Raphael Lee, M.D., Sc.D. (University of Chicago)
Todd Sulchek, Ph.D.
Johnna Temenoff, Ph.D.
Directing the Migration of Mesenchymal Stem Cells and Bystander Cells using Superparamagnetic Iron Oxide Nanoparticles
Cell migration plays an important role in numerous normal and pathological processes. The physical mechanisms of adhesion, protrusion/extension, contractions, and polarization can regulate cell migration speed, persistence time, and downstream effects in paracrine and endocrine signaling. Methods for understanding these biophysical and biochemical responses to date have been limited to the use of external forces acting on mechanotransductive receptors. Additionally, as the use of magnetic nanoparticles for cell tracking and cell manipulation studies continues to gain popularity, so does the importance of understanding the cellular response to mechanical forces caused by these magnetic systems.

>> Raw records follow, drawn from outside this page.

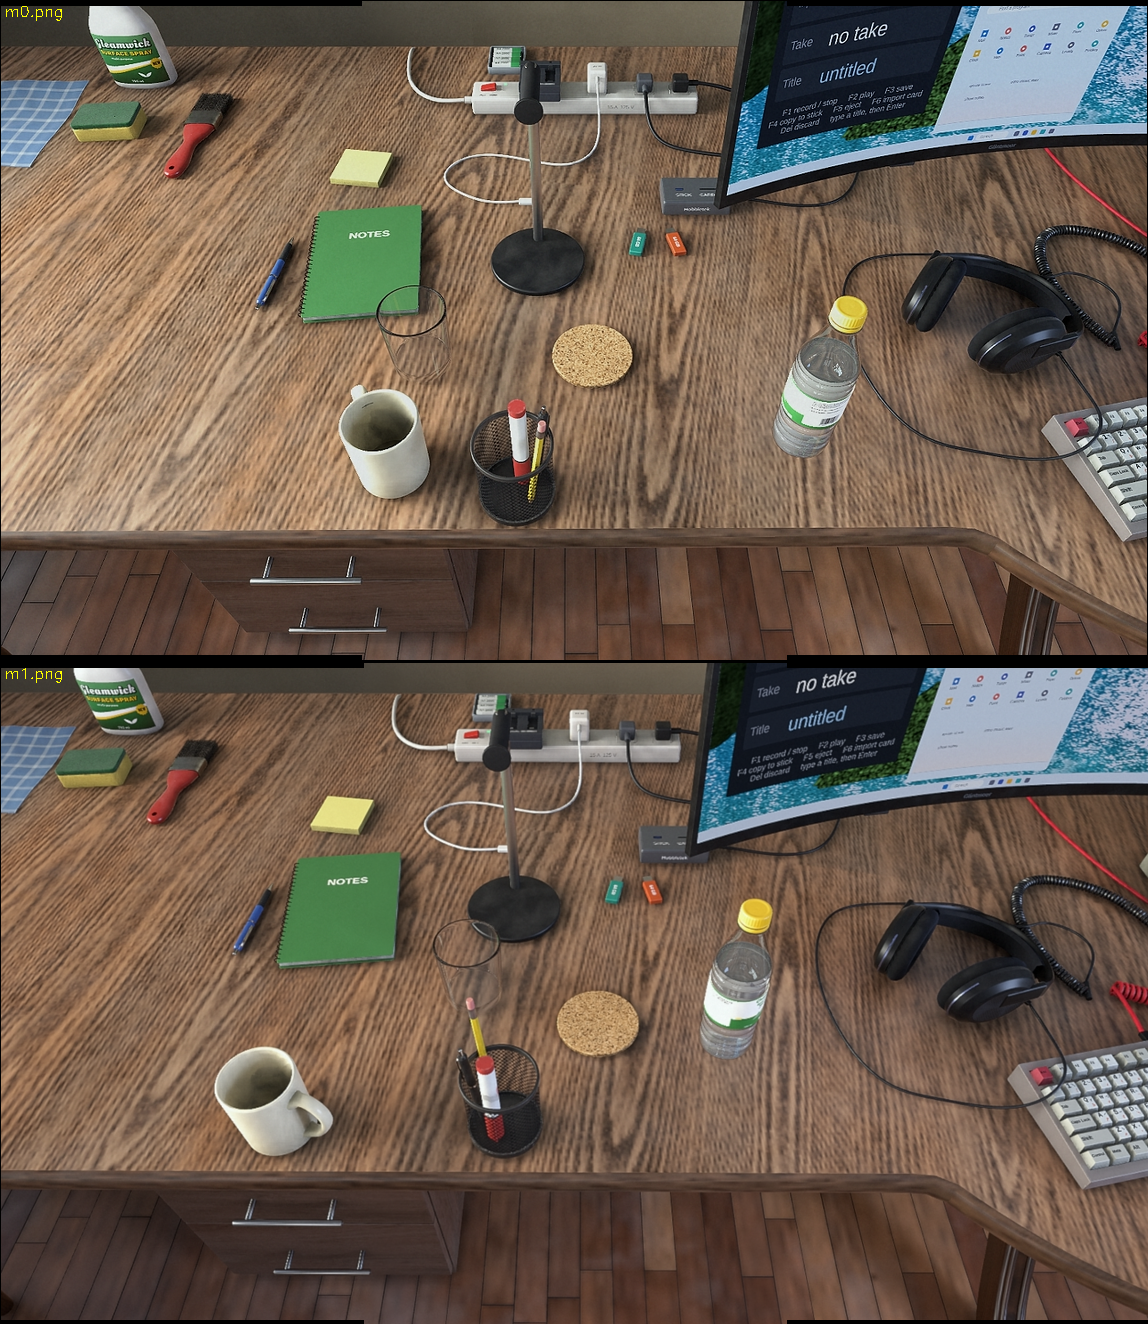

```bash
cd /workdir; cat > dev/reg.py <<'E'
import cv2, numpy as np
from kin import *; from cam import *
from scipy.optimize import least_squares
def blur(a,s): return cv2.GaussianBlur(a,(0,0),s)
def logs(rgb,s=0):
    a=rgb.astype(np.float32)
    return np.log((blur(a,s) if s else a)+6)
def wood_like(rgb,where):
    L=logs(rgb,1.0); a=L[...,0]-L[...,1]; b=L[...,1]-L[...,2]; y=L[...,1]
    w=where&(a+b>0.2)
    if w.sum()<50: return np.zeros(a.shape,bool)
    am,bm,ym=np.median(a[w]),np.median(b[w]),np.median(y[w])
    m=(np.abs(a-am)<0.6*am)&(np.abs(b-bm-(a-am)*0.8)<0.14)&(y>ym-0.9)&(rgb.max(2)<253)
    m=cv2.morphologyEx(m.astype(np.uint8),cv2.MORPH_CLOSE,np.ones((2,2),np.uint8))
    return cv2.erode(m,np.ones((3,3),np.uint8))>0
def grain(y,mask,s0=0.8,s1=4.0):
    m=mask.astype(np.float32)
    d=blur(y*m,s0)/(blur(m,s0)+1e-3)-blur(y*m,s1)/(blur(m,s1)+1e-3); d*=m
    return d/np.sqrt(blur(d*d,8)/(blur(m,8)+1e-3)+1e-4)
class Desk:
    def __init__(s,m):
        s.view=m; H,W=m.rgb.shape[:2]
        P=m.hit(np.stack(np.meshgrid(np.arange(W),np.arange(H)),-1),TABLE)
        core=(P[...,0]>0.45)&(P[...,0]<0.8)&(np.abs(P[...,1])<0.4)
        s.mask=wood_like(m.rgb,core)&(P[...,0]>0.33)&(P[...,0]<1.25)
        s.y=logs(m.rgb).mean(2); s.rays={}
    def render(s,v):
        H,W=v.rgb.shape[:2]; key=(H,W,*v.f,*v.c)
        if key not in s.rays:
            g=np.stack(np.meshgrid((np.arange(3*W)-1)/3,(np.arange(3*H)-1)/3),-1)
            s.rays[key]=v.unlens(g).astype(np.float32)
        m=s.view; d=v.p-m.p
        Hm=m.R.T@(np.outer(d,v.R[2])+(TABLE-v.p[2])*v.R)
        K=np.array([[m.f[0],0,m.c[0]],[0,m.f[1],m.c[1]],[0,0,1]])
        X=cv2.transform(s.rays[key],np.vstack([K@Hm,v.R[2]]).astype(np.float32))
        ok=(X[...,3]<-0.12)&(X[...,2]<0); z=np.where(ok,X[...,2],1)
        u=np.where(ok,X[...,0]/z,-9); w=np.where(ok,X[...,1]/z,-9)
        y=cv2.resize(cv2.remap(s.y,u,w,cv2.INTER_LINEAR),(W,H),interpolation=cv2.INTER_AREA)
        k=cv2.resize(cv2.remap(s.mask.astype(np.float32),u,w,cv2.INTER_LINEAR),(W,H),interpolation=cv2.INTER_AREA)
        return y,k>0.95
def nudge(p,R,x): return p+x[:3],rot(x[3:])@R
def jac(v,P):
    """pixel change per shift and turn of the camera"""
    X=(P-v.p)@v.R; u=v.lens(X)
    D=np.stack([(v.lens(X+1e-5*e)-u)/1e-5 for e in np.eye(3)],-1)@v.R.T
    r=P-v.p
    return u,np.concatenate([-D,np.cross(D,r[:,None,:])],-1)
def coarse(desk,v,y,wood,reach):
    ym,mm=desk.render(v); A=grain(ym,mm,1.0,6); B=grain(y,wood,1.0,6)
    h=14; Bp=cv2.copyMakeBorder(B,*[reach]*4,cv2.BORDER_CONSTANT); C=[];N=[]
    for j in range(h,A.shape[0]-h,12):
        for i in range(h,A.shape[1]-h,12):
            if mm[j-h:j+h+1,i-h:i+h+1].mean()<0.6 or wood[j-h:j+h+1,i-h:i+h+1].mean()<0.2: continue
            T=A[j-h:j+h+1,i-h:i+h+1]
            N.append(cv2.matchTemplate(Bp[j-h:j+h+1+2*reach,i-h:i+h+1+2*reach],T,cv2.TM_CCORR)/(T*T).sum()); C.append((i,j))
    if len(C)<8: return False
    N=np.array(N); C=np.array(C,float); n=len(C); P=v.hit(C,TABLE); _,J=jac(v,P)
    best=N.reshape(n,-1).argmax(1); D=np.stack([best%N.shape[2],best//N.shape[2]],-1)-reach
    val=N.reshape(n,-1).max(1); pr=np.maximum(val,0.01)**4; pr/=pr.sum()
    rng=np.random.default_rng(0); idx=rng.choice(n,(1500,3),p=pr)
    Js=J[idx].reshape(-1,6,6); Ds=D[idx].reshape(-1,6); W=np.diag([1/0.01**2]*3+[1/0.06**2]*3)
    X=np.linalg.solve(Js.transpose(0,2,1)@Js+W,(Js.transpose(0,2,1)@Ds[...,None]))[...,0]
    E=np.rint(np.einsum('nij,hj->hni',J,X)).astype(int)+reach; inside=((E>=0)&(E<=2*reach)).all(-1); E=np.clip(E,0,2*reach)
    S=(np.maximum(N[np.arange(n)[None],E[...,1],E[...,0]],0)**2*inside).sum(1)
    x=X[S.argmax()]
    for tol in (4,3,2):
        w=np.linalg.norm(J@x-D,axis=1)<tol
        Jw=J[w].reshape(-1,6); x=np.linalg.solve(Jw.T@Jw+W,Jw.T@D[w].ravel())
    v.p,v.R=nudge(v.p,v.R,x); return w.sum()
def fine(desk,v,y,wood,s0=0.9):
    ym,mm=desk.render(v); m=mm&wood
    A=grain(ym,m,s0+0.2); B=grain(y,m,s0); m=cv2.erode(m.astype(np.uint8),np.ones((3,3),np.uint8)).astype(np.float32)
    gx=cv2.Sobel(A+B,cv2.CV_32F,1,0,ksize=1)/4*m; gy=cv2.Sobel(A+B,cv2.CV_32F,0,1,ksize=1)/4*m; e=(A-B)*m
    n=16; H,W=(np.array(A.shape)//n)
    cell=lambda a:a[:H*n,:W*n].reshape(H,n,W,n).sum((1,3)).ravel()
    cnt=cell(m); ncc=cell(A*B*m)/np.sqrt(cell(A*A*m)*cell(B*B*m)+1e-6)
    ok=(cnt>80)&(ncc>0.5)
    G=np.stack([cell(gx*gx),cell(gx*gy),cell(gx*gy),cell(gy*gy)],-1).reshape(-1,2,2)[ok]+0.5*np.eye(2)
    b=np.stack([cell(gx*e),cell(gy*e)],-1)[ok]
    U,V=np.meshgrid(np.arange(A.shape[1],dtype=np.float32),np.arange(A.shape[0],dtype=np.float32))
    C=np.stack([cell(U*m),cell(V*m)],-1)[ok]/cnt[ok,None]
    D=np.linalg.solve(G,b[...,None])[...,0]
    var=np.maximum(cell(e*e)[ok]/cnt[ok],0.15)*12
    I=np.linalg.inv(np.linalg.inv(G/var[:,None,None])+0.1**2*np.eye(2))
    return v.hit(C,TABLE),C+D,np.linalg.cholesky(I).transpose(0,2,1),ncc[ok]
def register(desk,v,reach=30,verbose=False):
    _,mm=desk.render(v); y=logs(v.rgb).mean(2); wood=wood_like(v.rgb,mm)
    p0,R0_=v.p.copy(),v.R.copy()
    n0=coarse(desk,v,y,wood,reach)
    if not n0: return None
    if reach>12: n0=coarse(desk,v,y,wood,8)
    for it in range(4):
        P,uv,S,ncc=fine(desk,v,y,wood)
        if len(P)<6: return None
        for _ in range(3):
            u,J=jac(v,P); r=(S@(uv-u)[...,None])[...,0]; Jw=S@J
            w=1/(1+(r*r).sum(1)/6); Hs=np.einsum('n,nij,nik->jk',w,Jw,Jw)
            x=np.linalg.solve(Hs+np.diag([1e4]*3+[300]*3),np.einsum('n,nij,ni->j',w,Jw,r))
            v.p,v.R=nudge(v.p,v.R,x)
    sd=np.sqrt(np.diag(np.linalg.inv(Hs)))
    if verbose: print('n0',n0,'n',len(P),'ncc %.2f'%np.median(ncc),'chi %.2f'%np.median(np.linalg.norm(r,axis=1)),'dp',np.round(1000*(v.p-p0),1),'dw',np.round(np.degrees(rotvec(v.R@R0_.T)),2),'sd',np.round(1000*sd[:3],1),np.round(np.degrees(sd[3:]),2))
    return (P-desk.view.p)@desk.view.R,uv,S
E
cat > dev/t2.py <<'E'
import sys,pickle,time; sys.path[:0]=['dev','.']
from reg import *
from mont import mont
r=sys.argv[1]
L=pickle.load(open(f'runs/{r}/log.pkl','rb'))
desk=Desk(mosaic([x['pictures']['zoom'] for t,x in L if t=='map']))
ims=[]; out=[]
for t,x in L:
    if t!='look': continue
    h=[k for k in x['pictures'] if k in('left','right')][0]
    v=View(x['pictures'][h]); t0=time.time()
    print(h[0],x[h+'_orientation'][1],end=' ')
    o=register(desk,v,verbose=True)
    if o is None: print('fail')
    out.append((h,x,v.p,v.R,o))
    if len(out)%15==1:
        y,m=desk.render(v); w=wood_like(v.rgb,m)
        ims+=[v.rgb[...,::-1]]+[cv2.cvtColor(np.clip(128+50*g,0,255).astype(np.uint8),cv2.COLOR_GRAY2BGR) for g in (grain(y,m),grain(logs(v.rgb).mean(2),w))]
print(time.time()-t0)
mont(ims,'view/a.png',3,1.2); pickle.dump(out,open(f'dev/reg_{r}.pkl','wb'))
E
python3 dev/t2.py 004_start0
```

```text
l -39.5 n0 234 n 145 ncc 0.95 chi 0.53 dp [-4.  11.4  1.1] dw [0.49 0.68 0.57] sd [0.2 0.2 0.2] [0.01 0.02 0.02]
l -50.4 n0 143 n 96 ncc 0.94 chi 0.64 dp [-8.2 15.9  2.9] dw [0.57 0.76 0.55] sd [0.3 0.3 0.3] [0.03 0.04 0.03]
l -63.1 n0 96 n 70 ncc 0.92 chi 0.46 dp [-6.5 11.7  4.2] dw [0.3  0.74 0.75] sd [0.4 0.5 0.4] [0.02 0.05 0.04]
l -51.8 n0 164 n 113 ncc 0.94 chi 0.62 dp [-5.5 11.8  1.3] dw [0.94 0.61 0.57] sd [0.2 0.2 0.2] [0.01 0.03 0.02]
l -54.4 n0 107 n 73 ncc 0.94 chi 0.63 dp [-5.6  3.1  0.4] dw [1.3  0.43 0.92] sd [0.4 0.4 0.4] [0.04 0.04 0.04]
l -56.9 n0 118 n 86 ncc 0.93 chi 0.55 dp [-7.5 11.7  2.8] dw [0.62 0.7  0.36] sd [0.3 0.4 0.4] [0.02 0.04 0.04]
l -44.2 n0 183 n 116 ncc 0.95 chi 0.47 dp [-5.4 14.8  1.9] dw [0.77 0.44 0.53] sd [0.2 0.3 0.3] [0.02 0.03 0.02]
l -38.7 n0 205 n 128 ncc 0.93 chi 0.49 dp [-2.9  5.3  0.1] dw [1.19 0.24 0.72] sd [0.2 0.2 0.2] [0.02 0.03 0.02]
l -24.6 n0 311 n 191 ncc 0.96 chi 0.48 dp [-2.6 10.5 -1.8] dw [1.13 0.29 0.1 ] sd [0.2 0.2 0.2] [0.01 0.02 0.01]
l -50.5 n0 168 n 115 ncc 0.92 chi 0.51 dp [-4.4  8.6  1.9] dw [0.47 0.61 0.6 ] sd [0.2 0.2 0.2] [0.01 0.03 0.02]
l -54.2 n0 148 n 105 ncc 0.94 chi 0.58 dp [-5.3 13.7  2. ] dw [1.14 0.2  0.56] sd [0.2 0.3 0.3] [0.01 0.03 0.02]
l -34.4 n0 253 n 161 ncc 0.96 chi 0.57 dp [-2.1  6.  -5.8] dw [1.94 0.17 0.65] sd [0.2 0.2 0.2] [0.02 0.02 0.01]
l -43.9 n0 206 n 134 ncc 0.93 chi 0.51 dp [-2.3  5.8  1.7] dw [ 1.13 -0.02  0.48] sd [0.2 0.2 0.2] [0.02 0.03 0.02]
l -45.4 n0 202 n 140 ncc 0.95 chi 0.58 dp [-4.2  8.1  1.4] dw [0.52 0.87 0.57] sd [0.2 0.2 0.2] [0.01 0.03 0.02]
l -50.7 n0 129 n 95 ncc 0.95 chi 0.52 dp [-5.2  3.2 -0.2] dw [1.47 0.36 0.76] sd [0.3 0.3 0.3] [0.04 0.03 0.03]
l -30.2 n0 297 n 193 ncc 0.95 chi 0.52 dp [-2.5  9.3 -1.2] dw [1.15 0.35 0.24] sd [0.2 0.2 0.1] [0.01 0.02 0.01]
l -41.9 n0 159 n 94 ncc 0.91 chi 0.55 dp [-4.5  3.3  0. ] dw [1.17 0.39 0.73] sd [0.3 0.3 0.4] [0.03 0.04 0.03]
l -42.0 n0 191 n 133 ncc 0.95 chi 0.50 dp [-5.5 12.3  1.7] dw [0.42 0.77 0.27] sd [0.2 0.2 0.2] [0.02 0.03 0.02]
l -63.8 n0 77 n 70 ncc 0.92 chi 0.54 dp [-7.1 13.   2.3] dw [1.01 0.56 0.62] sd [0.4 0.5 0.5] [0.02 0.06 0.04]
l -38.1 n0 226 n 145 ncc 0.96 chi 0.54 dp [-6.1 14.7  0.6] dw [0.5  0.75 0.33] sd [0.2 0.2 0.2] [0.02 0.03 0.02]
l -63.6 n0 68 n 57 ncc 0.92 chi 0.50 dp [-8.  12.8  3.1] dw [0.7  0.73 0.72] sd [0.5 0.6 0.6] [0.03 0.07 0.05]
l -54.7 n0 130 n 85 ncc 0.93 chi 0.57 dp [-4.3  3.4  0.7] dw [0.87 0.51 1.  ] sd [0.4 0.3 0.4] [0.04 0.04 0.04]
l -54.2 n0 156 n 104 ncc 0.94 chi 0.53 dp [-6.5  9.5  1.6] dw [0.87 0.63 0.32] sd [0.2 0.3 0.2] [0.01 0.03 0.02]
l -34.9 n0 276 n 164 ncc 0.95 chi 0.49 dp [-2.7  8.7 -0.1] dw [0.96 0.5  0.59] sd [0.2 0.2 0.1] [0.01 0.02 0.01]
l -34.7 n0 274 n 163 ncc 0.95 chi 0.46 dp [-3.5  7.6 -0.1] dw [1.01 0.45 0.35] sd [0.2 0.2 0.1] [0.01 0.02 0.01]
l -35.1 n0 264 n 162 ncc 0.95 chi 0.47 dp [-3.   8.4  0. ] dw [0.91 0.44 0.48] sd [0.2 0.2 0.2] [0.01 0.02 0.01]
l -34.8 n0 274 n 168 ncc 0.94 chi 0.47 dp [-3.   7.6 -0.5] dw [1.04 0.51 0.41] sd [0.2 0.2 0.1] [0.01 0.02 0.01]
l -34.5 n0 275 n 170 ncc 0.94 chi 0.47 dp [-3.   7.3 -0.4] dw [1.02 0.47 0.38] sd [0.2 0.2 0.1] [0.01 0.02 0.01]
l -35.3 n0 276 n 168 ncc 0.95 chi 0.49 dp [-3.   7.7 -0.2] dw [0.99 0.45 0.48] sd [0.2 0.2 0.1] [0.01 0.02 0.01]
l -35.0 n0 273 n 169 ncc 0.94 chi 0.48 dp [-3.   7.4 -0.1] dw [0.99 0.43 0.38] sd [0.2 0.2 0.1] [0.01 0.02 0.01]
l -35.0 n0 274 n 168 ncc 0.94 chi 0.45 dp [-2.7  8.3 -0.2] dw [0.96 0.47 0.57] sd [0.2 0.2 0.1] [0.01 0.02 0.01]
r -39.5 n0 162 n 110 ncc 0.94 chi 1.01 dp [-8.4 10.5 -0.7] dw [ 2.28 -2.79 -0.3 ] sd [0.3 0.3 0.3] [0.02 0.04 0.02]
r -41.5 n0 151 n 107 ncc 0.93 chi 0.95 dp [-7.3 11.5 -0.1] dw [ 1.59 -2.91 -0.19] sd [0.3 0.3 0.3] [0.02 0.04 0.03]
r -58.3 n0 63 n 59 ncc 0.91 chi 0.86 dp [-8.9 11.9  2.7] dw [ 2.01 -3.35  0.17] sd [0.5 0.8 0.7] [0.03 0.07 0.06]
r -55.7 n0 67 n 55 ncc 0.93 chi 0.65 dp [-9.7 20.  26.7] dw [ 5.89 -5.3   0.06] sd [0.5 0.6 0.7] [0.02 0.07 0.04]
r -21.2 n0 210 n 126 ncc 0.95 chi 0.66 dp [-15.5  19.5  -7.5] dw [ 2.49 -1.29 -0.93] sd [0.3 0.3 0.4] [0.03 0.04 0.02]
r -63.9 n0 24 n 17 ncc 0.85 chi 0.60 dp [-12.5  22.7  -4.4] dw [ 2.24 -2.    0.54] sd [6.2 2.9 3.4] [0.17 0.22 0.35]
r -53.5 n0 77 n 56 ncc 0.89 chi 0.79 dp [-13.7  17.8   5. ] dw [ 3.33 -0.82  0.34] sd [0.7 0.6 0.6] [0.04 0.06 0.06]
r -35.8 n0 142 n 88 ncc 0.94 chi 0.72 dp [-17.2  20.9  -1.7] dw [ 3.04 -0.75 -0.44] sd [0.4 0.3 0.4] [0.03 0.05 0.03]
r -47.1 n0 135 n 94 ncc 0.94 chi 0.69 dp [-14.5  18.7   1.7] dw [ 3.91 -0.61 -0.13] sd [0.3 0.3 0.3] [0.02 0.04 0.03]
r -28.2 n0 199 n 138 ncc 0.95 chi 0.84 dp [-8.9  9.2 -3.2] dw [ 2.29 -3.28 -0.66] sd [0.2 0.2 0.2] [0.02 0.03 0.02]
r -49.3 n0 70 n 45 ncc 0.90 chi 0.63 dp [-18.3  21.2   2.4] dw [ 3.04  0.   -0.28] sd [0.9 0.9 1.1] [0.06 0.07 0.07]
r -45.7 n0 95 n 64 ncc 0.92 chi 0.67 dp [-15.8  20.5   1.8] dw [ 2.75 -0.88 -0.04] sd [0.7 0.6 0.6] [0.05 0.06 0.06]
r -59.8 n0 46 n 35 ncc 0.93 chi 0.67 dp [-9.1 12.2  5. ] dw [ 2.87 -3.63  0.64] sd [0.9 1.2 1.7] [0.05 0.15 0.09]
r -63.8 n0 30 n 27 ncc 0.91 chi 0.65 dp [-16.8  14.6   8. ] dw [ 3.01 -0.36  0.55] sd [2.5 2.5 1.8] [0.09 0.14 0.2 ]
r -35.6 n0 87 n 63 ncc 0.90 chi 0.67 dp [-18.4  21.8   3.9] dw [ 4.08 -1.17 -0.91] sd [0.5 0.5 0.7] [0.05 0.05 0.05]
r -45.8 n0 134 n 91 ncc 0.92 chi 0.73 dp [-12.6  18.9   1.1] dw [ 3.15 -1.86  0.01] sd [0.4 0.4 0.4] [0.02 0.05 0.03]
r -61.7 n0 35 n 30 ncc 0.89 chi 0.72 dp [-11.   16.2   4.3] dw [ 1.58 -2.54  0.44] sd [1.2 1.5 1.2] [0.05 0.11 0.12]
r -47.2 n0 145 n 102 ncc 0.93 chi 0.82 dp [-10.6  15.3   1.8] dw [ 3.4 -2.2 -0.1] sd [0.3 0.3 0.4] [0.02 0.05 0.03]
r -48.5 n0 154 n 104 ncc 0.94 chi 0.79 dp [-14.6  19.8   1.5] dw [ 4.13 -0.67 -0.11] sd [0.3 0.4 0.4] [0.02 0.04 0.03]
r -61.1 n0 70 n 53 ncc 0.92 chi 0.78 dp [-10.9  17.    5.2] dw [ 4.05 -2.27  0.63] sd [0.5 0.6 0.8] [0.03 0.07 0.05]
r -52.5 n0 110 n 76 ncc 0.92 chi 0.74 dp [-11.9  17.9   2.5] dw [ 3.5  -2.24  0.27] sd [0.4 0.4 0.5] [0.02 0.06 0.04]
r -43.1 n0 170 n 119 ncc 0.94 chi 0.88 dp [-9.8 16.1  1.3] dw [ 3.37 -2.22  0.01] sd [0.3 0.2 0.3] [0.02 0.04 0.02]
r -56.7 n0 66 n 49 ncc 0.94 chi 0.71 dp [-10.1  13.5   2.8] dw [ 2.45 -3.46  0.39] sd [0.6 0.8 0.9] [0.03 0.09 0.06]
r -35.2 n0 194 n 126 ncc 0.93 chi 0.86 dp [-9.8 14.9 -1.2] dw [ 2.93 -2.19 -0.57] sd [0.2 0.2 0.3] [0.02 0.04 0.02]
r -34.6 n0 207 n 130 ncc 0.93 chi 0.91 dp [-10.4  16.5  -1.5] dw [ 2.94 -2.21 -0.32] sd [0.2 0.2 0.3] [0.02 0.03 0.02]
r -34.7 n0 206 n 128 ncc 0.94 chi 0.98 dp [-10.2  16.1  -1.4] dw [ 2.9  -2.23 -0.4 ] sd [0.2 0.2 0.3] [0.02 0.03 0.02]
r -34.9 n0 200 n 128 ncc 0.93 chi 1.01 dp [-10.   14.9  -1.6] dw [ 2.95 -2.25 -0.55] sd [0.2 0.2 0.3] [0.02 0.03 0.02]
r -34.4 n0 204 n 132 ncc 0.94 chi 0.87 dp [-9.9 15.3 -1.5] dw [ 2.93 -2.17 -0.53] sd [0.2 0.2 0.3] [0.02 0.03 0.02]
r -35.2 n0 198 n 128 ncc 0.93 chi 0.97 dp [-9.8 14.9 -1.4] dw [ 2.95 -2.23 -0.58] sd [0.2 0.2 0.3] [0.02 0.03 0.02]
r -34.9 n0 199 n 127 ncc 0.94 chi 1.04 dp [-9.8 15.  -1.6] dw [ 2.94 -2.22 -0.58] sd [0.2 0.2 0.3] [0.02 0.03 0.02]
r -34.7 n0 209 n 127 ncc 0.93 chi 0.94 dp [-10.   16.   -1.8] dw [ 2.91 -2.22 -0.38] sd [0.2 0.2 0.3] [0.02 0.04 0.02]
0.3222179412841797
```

This thesis work utilizes superparamagnetic iron oxide nanoparticles and static magnets to induce an endogenous magnetic force on the cell membrane. This cell manipulation model is used to better understand the mechanobiologal responses of mesenchymal stem cell to SPIO labeling and endogenous force generation. Directionally persistent motility, cytoskeletal reorganization, and altered pro-migratory cytokine secretion is reported in this thesis as a response to SPIO based cell manipulation.